Library facility means any of the following:
(1)
Public library;
(2)
Library of an educational, historical or eleemosynary institution, organization or society;
(3)
Museum; or
(4)
Repository of public or institutional records.
Library material means any book, plate, picture, photograph, engraving, painting, drawing, map, newspaper, magazine, pamphlet, broadside, manuscript, document, letter, record, microform, sound recording, audiovisual materials in any format, magnetic or other tapes, catalog cards or catalog records, electronic data processing records, computer software, artifacts or other documentary, written or printed materials regardless of physical form or characteristics, belonging to or on loan to, or otherwise in the custody of a library facility.
(b)
Any person shall be guilty, upon conviction, of library theft who willfully:
(1)
Removes or attempts to remove any library material from the premises of a library facility without authority;
(2)
Mutilates, destroys, alters or otherwise damages, in whole or in part, any library materials; or
(3)
Fails to return any library materials which have been lent to such person by the library facility, within seven days after demand has been made for the return of the library materials.
(c)
A person convicted of library theft shall be guilty of a misdemeanor but shall not be subject to imprisonment. The punishment for conviction of library theft shall be:
(1)
If the aggregate value of the library material is $200.00 or less, by fine not exceeding $200.00, or the offender shall make restitution to the library facility, including payment of all related expenses incurred by the library facility as a result of the actions of the offender, or both such fine and restitution; or
(2)
If the aggregate value of the library material is greater than $200.00, the matter may not be prosecuted in the municipal court.
(d)
Copies of the provisions of this section shall be posted on the premises of each library facility.

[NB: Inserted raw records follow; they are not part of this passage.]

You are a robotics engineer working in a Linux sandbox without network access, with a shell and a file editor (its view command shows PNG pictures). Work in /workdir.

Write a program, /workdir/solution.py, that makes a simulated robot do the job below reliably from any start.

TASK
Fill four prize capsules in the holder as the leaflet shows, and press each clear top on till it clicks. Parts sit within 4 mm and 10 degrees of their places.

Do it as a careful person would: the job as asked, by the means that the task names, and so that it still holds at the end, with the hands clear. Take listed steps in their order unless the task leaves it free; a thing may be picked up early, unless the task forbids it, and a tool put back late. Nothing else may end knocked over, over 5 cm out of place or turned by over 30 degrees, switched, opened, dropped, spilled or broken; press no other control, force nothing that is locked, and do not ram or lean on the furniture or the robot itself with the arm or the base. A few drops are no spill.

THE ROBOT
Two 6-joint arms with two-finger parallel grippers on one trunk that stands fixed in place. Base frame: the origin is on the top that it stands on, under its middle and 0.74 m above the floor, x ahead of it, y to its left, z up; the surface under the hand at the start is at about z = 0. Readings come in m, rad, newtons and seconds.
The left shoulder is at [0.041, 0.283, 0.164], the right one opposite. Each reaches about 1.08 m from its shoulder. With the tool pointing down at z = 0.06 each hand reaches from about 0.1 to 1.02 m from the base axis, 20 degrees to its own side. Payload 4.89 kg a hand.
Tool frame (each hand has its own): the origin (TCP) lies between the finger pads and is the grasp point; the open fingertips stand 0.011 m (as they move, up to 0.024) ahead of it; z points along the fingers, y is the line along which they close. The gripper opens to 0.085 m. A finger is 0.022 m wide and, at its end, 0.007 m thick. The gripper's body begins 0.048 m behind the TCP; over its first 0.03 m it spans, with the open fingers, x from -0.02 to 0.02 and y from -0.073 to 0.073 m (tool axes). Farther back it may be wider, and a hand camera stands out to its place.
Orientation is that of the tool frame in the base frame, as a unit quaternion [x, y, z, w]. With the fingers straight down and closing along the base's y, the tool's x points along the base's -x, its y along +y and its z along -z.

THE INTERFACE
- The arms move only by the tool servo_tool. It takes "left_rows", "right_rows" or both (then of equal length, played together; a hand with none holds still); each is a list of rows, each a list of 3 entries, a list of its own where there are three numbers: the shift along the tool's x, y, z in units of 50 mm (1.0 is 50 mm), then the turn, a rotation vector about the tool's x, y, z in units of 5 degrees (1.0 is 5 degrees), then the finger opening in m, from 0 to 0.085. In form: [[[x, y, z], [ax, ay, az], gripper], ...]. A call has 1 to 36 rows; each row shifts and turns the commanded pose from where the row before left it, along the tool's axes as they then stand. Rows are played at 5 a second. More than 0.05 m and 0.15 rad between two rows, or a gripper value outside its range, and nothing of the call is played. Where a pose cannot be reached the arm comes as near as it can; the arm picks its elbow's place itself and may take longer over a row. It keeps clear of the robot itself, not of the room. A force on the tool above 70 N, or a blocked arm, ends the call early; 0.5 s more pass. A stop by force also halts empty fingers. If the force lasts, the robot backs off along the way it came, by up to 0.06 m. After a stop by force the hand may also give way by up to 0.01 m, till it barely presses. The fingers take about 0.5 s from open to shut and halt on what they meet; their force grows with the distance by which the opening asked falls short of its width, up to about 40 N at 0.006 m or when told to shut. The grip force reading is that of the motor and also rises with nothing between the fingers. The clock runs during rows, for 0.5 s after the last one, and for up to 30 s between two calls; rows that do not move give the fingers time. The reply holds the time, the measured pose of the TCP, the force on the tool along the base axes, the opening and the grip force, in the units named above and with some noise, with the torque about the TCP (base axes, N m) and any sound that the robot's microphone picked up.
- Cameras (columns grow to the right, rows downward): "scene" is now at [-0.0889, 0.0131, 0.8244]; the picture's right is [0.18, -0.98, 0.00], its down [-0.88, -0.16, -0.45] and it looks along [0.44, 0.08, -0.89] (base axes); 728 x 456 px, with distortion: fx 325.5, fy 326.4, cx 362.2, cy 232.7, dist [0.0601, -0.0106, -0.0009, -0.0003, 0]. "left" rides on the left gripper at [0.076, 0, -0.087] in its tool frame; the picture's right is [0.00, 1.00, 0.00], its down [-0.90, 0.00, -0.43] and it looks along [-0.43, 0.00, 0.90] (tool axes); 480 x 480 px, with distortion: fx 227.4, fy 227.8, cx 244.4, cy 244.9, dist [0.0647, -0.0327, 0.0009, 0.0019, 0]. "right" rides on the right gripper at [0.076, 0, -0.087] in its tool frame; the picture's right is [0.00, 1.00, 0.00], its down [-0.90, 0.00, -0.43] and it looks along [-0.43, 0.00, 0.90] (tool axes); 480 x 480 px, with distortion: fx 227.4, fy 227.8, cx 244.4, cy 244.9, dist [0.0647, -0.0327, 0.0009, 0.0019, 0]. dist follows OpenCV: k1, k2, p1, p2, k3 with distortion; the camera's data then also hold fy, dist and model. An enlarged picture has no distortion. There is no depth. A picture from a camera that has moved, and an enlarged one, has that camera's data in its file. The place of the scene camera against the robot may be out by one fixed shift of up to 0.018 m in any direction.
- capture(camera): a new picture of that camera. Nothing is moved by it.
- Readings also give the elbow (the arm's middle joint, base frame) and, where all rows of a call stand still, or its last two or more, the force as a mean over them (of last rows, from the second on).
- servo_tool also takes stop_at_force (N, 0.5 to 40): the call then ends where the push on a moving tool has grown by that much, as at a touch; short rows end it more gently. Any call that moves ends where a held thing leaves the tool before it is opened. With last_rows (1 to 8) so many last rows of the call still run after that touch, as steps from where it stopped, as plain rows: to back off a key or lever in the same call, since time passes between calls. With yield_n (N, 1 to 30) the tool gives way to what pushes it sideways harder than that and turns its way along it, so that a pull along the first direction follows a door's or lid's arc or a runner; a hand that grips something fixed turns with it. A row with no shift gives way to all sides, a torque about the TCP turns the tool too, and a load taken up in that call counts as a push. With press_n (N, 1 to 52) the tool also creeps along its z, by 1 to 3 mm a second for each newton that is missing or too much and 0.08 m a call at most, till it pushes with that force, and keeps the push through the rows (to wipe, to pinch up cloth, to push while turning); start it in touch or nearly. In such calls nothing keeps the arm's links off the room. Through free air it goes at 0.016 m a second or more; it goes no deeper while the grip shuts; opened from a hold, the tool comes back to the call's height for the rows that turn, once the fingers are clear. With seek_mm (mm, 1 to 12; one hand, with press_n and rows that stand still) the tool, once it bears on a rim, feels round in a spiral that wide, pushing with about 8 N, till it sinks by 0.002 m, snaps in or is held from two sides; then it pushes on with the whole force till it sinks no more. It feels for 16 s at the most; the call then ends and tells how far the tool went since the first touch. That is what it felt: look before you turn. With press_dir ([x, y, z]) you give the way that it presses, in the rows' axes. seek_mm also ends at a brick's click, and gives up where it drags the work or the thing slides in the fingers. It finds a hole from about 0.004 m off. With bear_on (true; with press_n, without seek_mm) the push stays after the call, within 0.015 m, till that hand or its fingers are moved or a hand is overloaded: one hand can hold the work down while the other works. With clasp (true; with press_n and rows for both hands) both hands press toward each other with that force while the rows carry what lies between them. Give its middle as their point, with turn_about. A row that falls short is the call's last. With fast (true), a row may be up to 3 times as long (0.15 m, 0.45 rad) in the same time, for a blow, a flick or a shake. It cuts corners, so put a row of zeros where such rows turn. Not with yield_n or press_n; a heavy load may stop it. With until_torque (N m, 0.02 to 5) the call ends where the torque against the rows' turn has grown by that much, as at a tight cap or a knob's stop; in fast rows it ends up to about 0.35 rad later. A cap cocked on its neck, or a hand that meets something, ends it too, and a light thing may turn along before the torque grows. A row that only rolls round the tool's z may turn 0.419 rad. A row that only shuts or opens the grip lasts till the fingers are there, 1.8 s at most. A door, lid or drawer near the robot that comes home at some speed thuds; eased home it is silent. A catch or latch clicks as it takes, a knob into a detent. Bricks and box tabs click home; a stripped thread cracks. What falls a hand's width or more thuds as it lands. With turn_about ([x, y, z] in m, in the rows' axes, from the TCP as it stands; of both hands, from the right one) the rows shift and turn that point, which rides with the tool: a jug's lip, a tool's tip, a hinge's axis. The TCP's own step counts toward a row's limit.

(Ord. No. 737, § 1, 5-16-2000)
State Law reference— Similar provisions, 21 O.S. § 1739.
(a)
As used in this section, the term "merchant" means an owner or operator of any mercantile establishment, and includes the merchant's employees, servants, security agents or other agents; the term "mercantile establishment" means any place where merchandise is displayed, held or offered for sale, either at retail or wholesale; the term "unemancipated minor" means any unmarried person under 18 years of age under direct supervision and care of the parent or legal guardian of the minor; and the term "emancipated minor" means any person under 18 who is married and/or not under direct supervision and care of the parent or legal guardian of the minor.
(b)
An adult or emancipated minor who takes possession of any goods, wares or merchandise displayed or offered for sale by any wholesale or retail store or other mercantile establishment without the consent of the owner, seller or merchant and with the intention of converting such goods, wares or merchandise to his own use without having paid the purchase price thereof, shall be liable in a civil action for the retail price of the merchandise if it is unsalable or the percentage of the diminished value of the merchandise due to the conversion together with attorney fees and court costs.
(c)
The parent or legal guardian having custody of an unemancipated minor who takes possession of any goods, wares or merchandise displayed or offered for sale by any wholesale or retail store or other mercantile establishment without the consent of the owner, seller or merchant, and with the intention of converting such goods, wares or merchandise to his own use without having paid the purchase price thereof shall be liable in a civil action for the retail price of the merchandise if it is unsalable or the percentage of the diminished value of the merchandise due to the conversion together with attorney fees and court costs.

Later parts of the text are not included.